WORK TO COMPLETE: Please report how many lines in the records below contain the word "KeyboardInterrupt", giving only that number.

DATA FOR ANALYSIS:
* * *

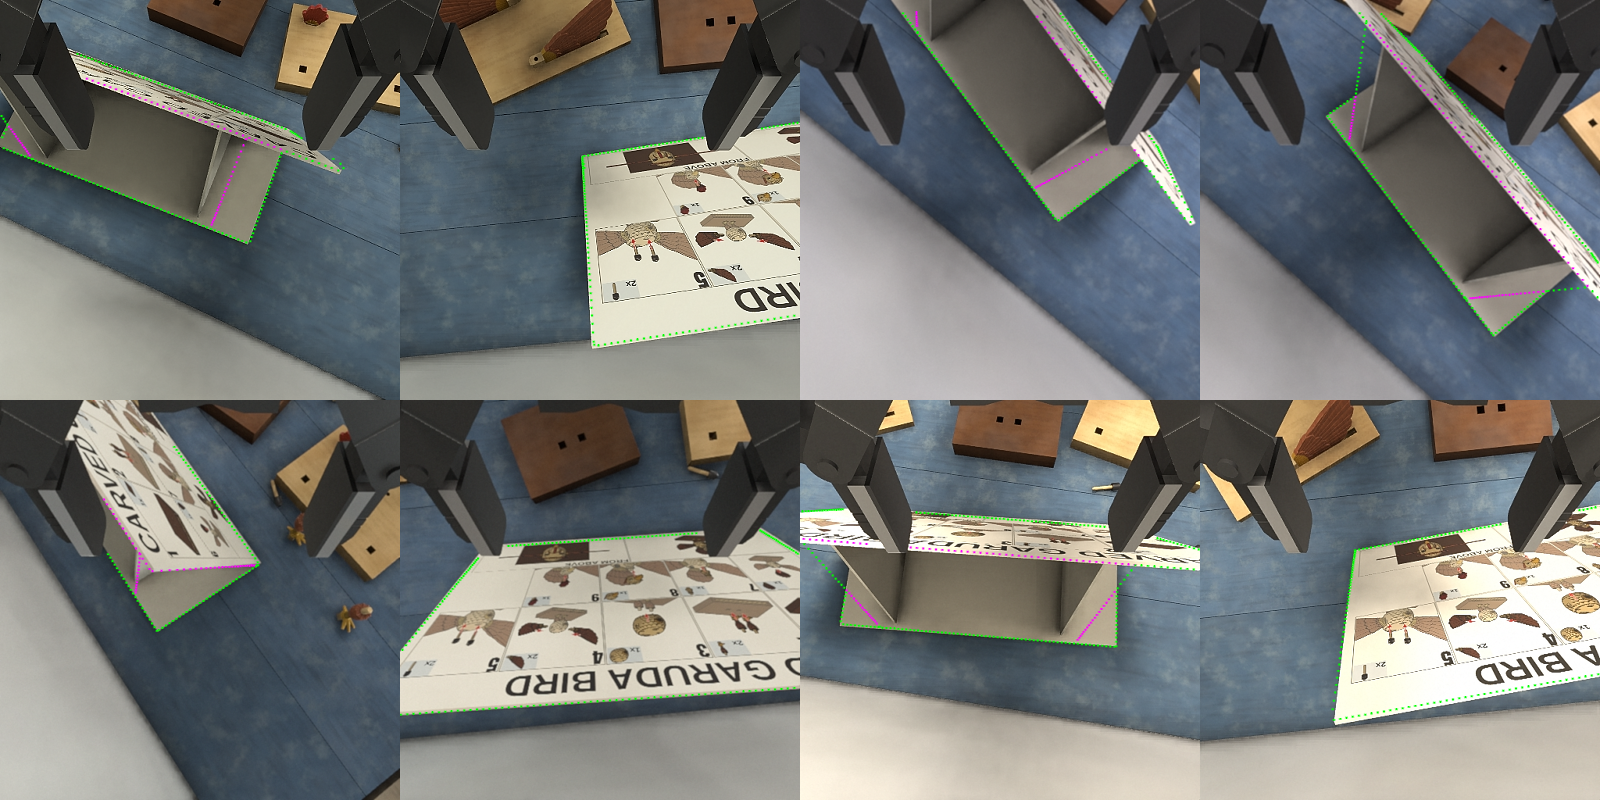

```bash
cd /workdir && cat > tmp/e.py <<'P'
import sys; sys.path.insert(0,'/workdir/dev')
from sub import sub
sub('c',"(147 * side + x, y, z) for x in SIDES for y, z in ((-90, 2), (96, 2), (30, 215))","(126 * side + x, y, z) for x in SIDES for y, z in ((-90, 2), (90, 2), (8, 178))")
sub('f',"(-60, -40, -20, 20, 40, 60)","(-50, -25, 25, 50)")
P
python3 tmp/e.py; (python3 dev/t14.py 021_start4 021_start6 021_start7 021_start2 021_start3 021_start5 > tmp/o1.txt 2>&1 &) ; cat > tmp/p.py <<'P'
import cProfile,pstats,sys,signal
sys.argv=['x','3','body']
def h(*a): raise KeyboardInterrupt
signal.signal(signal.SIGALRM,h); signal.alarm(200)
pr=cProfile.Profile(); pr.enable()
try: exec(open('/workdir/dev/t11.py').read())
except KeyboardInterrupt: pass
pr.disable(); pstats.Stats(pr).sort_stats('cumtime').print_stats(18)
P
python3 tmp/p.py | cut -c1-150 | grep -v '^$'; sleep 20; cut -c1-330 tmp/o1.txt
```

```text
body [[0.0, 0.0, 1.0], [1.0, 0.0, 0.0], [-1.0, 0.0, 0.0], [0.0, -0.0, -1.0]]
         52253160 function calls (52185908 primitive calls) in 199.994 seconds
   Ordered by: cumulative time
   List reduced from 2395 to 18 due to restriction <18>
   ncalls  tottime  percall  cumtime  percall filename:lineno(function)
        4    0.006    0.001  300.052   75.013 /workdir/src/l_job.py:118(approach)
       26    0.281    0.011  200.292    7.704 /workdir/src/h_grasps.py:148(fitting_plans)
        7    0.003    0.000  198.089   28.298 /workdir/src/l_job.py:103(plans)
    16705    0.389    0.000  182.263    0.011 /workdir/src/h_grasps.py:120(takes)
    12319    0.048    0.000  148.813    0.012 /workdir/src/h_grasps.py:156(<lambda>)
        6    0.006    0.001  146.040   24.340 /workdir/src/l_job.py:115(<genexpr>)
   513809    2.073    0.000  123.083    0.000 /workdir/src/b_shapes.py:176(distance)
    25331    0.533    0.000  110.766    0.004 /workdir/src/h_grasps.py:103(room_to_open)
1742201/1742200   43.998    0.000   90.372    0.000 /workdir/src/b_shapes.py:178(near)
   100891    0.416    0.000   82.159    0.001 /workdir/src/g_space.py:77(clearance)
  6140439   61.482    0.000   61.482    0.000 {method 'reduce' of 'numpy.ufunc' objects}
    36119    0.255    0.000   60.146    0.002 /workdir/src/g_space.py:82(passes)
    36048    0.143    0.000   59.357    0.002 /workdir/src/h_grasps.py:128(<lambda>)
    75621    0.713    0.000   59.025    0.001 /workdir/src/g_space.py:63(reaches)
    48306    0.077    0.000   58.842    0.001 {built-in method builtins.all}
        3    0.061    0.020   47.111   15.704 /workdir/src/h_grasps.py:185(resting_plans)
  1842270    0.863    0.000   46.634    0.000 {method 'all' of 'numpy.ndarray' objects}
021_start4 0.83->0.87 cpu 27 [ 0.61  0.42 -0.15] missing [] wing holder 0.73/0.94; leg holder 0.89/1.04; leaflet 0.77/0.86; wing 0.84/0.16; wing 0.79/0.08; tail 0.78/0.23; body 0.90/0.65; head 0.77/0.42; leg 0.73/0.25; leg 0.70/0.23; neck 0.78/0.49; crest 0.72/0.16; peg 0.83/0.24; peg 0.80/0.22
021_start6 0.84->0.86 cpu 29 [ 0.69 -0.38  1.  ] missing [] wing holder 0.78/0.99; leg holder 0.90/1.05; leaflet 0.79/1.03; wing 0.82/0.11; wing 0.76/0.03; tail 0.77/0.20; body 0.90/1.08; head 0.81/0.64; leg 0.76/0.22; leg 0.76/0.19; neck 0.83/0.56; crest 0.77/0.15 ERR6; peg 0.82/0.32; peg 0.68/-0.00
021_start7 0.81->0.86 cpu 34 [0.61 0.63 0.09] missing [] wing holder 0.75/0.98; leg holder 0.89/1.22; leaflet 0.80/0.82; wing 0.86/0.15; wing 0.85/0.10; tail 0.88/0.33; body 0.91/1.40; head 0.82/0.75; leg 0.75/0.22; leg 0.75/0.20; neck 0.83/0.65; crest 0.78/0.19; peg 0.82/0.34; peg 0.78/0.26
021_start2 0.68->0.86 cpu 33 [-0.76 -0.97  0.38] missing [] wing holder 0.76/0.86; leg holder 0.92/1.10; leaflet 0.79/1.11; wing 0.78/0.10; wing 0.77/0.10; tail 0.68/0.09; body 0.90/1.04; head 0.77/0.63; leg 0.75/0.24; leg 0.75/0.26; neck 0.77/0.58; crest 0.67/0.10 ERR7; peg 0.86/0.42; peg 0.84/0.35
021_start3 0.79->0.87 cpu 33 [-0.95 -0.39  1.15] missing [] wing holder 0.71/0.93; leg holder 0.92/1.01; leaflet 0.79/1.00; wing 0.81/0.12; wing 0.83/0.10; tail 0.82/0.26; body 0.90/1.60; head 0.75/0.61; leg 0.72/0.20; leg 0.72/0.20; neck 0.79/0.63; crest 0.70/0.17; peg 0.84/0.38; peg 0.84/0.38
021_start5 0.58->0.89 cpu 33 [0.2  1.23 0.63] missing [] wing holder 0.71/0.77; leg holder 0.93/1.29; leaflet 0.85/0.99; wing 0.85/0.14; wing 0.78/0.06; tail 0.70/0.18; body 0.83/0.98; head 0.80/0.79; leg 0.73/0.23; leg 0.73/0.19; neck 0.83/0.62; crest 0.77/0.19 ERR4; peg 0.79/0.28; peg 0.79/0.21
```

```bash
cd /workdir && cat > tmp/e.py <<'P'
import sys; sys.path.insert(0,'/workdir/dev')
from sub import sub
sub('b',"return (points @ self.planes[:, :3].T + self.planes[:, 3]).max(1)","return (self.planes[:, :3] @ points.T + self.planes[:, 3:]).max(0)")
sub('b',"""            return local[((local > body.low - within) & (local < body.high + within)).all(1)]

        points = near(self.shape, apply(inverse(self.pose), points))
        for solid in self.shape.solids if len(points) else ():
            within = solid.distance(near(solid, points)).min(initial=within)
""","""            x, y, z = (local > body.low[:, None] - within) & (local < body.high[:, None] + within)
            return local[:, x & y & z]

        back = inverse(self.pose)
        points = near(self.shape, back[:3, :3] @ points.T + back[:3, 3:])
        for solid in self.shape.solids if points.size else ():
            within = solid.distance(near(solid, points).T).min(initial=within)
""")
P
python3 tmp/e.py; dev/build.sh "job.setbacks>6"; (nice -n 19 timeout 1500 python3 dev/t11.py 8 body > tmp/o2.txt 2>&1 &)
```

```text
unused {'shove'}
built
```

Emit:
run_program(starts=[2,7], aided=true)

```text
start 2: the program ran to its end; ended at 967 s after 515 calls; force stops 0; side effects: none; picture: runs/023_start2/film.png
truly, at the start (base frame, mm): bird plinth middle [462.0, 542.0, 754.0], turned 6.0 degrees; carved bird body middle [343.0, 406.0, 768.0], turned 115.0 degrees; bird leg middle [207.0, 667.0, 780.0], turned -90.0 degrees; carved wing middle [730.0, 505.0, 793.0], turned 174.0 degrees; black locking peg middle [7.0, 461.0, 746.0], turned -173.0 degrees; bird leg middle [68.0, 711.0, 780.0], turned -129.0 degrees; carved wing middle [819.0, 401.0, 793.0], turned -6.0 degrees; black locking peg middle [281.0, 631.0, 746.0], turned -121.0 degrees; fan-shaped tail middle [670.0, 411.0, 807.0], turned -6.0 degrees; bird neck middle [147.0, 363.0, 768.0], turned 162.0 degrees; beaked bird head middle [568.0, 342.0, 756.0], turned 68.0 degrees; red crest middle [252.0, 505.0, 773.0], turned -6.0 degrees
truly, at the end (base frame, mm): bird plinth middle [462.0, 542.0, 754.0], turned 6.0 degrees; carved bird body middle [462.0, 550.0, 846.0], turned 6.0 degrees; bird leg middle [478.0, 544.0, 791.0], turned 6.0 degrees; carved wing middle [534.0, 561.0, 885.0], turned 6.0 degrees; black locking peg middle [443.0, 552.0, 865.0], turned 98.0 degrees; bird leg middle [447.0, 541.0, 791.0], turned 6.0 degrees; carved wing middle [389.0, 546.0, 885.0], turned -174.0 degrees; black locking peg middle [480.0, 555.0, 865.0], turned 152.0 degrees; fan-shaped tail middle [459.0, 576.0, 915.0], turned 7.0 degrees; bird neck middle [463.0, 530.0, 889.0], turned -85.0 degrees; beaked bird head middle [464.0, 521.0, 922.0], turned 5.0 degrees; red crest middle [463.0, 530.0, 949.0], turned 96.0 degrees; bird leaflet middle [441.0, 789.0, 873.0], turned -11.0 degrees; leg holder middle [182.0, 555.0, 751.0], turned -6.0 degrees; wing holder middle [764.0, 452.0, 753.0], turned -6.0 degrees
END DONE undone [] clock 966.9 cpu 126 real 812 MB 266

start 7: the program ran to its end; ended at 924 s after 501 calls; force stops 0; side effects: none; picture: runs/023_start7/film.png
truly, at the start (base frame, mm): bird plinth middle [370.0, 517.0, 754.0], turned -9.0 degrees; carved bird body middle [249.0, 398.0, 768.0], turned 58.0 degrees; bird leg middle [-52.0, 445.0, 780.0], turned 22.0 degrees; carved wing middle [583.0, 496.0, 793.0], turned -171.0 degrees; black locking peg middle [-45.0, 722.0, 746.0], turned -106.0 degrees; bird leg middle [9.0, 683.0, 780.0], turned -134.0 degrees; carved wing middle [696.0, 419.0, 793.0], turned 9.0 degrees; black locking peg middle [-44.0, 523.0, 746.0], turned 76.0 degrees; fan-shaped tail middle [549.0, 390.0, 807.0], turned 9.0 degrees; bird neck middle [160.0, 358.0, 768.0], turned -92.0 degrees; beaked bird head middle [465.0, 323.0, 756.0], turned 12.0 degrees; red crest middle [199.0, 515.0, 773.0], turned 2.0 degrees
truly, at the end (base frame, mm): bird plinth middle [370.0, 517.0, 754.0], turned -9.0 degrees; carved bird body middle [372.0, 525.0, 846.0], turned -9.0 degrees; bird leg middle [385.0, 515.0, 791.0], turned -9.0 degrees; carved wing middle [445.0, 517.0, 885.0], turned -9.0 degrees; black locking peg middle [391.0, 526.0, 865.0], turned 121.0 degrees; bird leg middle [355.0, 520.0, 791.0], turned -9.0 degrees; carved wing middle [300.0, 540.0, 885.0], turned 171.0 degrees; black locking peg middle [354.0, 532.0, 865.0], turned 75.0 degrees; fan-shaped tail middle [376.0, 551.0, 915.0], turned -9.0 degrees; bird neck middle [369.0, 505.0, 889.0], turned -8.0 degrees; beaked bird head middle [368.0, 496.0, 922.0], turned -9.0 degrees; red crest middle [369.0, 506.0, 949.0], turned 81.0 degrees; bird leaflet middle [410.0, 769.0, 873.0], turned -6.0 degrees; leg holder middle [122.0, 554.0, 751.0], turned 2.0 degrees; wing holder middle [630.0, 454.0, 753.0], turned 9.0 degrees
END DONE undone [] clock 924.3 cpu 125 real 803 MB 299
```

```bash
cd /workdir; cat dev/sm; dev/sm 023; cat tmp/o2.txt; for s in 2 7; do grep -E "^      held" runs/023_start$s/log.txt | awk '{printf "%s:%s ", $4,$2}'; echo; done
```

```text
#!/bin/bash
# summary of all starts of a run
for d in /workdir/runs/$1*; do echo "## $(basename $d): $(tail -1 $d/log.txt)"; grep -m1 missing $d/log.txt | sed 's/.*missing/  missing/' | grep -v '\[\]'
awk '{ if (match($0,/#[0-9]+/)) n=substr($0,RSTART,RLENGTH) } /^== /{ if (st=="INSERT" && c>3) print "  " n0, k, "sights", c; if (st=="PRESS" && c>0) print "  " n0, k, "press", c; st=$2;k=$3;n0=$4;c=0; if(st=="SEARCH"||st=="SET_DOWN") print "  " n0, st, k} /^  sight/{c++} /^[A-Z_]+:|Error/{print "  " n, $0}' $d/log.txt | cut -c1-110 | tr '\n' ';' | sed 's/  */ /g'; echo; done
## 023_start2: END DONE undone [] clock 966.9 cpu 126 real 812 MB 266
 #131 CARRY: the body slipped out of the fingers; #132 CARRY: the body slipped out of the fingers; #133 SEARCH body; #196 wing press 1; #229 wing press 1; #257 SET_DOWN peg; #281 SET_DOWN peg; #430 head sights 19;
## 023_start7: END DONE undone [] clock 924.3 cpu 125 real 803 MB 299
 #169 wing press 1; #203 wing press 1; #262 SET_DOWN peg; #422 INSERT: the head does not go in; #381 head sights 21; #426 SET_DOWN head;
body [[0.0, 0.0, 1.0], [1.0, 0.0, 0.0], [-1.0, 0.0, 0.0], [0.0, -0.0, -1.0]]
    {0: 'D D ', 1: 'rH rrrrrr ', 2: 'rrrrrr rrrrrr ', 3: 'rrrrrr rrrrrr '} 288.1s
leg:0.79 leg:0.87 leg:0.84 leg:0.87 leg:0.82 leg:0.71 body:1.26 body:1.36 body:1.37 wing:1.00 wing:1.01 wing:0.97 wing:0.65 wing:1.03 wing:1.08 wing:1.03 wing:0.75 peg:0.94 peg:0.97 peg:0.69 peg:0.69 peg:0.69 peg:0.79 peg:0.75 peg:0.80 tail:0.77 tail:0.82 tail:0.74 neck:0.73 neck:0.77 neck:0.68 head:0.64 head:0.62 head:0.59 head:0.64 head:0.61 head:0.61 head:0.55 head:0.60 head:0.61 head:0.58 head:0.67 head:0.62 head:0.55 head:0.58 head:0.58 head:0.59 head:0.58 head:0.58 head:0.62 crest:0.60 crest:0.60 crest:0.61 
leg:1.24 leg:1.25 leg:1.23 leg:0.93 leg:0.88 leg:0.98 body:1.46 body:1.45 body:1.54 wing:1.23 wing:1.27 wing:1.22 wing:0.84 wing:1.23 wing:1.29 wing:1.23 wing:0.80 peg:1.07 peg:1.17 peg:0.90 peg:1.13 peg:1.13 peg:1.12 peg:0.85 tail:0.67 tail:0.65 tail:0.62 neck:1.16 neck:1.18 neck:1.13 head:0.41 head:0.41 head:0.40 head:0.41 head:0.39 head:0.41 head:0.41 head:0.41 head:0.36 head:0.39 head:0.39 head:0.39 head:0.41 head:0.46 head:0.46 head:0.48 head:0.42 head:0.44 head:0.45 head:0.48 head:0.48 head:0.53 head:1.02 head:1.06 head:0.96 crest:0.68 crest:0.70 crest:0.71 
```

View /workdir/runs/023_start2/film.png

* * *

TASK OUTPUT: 2